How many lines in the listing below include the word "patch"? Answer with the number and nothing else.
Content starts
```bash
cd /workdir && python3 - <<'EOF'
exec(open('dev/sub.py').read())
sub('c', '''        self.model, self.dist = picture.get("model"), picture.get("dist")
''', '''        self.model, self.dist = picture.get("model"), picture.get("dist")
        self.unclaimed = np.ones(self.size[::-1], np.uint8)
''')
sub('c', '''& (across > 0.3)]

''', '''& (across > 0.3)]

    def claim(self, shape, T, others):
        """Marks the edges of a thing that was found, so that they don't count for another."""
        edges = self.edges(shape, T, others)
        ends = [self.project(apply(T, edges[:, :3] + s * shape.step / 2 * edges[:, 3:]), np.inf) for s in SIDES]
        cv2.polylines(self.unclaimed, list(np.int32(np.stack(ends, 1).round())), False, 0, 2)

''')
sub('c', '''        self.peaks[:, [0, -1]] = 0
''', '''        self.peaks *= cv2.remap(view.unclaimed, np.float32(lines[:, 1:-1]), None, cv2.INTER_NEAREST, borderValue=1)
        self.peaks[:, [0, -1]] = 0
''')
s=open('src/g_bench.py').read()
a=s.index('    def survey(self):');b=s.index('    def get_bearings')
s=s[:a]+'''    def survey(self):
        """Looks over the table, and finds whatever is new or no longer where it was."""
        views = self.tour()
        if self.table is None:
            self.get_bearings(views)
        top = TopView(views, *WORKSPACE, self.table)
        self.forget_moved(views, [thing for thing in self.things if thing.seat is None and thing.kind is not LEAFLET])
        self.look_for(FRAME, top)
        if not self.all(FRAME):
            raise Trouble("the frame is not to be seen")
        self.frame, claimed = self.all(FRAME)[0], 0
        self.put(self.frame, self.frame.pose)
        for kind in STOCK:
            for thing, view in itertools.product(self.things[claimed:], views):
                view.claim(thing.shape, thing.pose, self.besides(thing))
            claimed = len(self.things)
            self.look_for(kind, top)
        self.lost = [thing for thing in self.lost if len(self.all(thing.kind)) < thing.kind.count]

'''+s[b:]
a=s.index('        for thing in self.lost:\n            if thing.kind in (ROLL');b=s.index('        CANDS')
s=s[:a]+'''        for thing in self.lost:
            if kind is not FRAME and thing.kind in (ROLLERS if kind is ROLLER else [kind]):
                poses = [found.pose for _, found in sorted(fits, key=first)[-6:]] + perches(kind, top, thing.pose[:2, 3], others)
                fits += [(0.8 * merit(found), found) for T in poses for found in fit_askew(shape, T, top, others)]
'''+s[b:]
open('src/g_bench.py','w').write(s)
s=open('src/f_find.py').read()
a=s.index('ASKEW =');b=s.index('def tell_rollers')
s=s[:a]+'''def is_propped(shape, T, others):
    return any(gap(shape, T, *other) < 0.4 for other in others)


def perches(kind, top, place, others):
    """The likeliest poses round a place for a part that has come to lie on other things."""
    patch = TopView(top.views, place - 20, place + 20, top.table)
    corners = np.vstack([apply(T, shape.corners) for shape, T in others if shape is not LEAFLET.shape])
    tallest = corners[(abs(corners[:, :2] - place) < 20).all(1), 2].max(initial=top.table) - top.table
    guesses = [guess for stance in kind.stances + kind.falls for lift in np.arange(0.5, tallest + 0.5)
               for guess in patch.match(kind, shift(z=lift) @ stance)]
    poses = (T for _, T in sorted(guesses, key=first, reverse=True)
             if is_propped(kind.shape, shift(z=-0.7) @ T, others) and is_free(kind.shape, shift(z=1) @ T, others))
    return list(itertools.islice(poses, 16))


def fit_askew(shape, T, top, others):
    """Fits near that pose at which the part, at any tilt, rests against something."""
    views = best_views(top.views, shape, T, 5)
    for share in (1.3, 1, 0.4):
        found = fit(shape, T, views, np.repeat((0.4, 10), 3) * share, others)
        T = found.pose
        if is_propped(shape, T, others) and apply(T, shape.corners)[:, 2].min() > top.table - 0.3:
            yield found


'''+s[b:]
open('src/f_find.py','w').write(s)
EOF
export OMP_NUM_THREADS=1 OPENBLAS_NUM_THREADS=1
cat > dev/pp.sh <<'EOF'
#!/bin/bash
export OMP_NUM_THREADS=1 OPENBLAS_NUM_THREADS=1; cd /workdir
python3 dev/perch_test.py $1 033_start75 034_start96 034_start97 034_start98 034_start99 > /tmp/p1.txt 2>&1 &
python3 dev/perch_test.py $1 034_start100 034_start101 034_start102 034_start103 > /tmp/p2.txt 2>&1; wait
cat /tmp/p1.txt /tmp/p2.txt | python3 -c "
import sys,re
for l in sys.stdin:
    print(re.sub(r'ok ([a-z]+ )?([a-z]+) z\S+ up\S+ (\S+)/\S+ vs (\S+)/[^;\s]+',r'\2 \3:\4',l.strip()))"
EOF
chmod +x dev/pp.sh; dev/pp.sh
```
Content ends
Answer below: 2